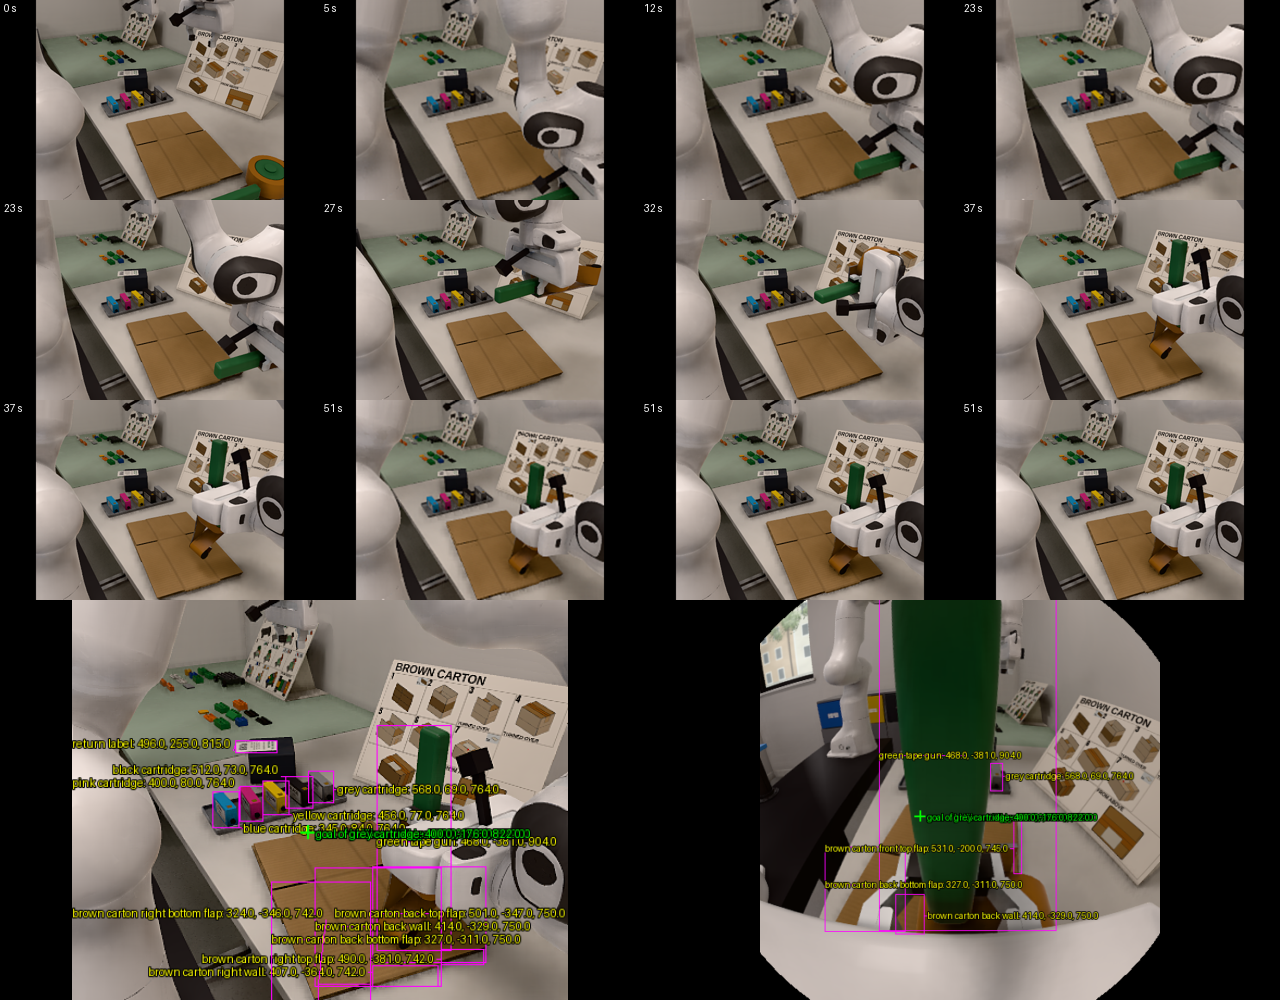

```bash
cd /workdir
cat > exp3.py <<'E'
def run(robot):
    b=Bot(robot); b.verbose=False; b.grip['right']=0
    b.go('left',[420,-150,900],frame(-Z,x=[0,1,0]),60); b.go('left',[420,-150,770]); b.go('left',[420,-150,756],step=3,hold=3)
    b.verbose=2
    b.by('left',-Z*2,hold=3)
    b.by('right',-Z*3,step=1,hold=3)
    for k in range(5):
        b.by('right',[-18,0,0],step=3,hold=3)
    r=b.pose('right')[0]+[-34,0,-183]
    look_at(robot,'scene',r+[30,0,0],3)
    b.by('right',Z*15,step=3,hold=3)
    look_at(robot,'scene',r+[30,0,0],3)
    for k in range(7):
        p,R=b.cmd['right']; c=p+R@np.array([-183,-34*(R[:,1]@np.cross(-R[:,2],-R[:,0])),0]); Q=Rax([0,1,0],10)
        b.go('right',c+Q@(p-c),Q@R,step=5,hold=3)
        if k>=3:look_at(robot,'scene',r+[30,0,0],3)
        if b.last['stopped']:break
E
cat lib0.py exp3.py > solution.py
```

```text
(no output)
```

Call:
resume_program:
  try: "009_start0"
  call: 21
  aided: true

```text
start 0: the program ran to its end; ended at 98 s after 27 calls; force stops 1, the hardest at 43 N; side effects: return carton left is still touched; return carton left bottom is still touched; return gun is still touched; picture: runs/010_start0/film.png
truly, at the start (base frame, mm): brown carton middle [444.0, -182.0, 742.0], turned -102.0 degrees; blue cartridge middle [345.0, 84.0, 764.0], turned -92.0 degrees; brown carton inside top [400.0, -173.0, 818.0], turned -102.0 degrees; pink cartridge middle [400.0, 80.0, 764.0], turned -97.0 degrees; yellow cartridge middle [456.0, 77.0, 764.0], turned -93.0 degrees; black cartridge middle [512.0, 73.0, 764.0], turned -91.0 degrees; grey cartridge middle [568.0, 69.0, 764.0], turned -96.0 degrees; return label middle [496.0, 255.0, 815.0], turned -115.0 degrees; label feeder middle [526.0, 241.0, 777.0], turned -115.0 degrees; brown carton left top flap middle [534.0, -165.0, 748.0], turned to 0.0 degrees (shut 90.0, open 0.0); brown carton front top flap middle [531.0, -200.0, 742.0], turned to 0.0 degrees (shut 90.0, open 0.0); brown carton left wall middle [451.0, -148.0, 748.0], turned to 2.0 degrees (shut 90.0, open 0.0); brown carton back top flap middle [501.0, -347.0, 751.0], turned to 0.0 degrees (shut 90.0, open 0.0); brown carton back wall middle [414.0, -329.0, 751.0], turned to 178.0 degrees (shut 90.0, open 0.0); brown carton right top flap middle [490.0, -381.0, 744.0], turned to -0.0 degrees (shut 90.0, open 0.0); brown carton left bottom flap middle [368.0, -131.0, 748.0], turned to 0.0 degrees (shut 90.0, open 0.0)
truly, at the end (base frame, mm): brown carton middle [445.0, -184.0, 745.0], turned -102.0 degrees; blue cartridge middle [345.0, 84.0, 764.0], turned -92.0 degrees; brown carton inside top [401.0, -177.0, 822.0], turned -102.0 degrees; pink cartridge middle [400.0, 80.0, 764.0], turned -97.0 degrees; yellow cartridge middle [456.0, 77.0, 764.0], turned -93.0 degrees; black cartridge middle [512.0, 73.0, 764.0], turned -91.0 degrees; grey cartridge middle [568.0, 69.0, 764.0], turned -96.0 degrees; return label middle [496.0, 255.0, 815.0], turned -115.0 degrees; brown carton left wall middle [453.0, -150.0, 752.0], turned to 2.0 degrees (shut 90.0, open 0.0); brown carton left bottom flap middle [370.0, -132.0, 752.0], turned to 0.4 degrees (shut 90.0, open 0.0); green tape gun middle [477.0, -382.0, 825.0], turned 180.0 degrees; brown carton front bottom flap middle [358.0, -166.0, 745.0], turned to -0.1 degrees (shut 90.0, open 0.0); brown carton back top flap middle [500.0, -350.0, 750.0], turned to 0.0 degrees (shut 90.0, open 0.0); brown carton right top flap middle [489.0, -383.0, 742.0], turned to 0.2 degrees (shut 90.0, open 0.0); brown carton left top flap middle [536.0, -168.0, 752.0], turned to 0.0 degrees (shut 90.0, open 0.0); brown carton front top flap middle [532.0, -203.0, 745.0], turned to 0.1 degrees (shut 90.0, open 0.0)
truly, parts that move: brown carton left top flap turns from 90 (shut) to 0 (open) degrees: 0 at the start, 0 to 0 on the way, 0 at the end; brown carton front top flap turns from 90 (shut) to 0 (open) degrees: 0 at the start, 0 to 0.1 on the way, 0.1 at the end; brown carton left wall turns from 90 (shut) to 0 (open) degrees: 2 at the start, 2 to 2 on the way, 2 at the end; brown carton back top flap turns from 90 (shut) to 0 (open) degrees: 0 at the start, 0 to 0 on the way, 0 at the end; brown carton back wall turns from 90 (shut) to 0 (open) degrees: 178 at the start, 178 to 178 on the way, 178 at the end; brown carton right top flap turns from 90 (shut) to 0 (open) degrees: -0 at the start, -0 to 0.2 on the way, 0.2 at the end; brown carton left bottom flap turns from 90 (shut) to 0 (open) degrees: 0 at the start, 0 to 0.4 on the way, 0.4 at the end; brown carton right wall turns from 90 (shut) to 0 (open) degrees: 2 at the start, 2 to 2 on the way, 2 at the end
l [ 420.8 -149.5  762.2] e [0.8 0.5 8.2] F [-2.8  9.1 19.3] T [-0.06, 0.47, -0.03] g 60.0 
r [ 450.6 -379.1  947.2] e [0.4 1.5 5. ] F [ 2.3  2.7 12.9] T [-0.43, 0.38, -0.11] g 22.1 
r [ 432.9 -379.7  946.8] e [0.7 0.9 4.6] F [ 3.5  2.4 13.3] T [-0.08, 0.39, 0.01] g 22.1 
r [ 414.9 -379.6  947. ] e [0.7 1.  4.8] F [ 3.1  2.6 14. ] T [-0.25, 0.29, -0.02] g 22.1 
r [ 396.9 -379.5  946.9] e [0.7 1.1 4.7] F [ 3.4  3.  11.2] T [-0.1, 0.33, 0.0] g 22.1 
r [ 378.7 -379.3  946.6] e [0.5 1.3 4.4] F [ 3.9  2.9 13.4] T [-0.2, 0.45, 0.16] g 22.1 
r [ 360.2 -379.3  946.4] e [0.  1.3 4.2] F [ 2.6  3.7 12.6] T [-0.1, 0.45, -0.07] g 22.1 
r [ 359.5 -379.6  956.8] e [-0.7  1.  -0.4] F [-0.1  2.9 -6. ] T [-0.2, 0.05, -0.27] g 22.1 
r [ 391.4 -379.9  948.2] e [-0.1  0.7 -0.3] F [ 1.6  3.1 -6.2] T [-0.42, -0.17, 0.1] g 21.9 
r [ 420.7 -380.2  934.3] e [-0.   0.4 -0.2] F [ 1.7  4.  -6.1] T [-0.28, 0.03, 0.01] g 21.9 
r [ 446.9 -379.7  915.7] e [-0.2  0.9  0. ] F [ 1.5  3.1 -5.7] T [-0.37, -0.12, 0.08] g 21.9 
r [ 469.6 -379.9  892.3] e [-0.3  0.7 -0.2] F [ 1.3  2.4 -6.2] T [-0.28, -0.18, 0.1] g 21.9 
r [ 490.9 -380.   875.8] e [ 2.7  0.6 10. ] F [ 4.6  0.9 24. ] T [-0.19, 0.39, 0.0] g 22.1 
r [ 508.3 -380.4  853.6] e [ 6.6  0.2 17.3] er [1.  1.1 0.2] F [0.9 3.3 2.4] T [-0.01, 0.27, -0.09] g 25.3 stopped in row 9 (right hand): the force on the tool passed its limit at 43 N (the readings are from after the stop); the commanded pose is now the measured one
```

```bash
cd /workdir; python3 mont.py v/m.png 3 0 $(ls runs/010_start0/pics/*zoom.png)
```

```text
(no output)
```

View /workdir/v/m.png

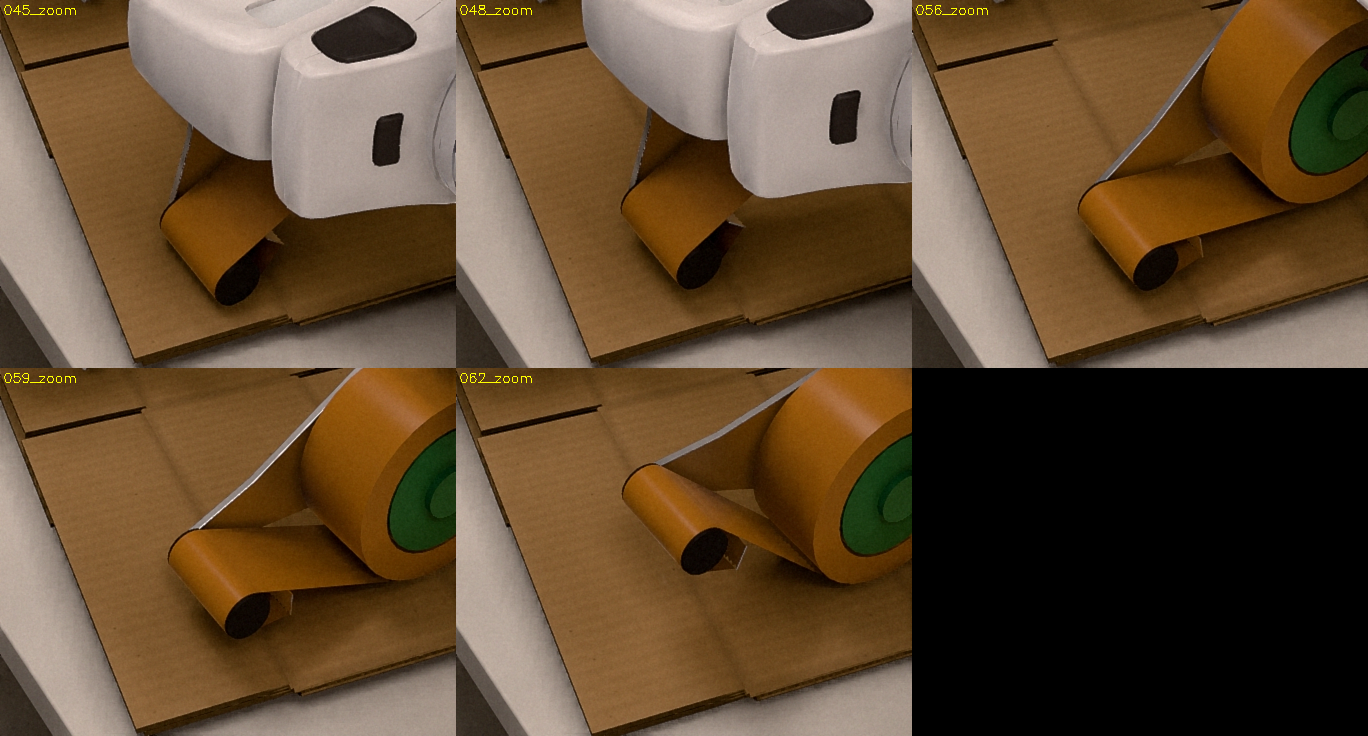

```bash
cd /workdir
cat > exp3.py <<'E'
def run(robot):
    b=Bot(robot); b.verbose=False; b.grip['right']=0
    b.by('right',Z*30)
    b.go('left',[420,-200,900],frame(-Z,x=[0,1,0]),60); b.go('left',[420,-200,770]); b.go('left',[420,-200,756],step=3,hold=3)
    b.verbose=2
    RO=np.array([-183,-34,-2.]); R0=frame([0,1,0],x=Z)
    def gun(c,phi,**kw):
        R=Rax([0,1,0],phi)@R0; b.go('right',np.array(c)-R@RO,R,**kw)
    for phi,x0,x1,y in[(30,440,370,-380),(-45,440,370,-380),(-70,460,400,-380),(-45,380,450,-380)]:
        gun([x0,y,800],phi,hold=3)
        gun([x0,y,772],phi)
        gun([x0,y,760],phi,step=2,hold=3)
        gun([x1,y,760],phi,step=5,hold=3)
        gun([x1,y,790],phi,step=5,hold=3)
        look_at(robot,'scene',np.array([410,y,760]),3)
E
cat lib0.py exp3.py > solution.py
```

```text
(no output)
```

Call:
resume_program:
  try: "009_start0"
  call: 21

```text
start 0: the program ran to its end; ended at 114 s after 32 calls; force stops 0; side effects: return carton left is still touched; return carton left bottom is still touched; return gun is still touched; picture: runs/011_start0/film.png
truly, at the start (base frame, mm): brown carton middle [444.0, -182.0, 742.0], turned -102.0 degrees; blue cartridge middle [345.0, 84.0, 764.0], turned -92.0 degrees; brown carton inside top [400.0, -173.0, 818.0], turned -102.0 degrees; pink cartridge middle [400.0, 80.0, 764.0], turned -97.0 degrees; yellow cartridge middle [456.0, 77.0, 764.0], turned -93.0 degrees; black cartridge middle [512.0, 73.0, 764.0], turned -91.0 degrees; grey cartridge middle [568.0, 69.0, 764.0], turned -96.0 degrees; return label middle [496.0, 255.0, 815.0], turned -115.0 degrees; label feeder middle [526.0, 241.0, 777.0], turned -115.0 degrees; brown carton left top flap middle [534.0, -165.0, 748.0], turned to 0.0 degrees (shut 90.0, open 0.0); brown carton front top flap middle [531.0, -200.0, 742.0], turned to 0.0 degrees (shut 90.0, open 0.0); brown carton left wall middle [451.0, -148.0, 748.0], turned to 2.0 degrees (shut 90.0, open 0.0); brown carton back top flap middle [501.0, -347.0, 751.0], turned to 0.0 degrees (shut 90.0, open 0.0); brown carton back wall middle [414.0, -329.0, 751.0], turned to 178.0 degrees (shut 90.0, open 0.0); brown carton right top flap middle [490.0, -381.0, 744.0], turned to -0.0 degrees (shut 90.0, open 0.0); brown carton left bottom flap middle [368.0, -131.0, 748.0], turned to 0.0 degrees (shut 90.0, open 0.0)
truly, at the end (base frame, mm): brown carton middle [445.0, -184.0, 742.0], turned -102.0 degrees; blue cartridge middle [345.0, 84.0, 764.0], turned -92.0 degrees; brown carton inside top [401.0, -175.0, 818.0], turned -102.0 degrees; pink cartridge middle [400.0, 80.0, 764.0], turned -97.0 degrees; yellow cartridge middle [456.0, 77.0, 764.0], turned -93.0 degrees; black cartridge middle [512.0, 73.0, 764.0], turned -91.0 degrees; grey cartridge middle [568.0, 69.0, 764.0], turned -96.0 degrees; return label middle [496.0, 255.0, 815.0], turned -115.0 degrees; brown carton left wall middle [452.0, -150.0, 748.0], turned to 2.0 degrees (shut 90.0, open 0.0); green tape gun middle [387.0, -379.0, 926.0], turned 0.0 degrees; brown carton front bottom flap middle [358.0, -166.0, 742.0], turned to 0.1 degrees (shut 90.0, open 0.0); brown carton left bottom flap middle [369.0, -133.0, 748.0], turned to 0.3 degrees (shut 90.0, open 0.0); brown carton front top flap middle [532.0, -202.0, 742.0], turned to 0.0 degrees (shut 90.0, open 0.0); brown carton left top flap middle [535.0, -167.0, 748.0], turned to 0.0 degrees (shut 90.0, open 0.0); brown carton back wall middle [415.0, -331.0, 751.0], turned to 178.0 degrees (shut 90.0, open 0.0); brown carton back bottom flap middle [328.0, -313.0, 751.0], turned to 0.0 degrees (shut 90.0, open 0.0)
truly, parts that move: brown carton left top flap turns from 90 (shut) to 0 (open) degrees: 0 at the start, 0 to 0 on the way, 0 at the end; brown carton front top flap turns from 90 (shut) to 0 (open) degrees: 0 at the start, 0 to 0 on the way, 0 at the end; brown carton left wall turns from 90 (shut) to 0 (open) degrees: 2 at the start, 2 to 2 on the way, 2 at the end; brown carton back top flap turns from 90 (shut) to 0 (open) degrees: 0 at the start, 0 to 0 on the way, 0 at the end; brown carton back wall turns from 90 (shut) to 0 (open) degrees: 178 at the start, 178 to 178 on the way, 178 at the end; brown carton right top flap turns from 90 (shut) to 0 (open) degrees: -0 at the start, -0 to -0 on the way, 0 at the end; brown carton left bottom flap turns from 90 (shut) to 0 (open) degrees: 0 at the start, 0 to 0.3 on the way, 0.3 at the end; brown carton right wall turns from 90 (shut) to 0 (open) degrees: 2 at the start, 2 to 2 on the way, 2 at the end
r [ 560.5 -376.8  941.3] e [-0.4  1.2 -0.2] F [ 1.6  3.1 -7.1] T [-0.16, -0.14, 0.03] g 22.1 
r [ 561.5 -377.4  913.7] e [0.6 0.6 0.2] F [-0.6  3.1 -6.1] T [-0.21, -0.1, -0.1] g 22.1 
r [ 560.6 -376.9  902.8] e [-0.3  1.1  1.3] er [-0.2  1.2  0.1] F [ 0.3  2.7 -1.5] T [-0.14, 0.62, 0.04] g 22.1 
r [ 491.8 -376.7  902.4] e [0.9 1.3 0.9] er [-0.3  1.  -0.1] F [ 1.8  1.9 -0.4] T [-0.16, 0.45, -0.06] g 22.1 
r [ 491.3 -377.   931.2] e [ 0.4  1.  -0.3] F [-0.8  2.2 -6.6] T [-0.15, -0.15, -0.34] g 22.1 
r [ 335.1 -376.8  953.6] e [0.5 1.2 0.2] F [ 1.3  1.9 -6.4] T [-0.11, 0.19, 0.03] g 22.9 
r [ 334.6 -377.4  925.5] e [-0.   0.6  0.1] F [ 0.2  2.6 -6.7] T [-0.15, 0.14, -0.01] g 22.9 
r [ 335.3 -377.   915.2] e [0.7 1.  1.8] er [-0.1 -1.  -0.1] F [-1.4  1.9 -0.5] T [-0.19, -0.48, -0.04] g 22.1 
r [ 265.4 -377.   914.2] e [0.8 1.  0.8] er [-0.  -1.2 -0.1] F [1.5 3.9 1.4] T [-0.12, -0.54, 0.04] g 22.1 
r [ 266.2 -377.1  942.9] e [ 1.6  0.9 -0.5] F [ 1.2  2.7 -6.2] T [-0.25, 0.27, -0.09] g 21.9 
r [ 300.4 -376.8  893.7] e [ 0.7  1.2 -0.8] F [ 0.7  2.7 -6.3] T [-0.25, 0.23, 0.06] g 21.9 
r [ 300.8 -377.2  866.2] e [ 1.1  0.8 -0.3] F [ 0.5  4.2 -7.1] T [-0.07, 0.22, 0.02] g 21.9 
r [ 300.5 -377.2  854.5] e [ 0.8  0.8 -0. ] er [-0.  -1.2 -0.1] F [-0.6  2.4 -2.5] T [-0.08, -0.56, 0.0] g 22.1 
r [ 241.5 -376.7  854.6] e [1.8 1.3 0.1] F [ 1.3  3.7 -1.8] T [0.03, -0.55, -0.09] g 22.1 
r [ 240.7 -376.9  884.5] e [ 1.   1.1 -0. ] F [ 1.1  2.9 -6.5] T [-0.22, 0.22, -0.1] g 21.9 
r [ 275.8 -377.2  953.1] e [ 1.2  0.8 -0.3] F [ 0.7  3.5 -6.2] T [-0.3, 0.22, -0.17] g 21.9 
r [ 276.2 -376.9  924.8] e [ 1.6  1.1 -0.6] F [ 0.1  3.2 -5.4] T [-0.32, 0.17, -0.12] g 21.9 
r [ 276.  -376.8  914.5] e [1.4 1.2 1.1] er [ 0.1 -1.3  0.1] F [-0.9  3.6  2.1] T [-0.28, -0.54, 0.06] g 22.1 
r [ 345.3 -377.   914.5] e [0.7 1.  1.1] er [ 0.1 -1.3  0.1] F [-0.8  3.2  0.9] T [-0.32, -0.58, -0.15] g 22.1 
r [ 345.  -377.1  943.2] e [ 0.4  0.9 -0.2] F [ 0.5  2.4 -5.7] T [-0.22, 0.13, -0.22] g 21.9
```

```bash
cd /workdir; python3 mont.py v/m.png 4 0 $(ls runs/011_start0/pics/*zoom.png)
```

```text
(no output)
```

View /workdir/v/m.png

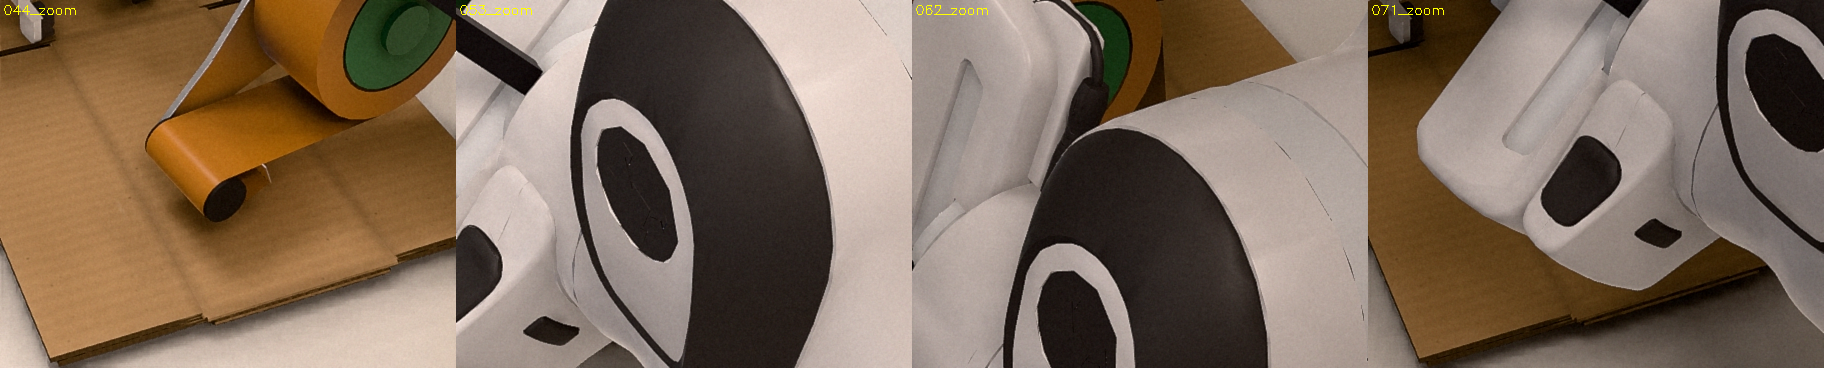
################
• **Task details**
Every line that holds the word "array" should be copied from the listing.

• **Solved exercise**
        p,R=b.cmd['right']; c=p+R@np.array([-183,-34*(R[:,1]@np.cross(-R[:,2],-R[:,0])),0]); Q=Rax([0,1,0],10)
    RO=np.array([-183,-34,-2.]); R0=frame([0,1,0],x=Z)
        R=Rax([0,1,0],phi)@R0; b.go('right',np.array(c)-R@RO,R,**kw)
        look_at(robot,'scene',np.array([410,y,760]),3)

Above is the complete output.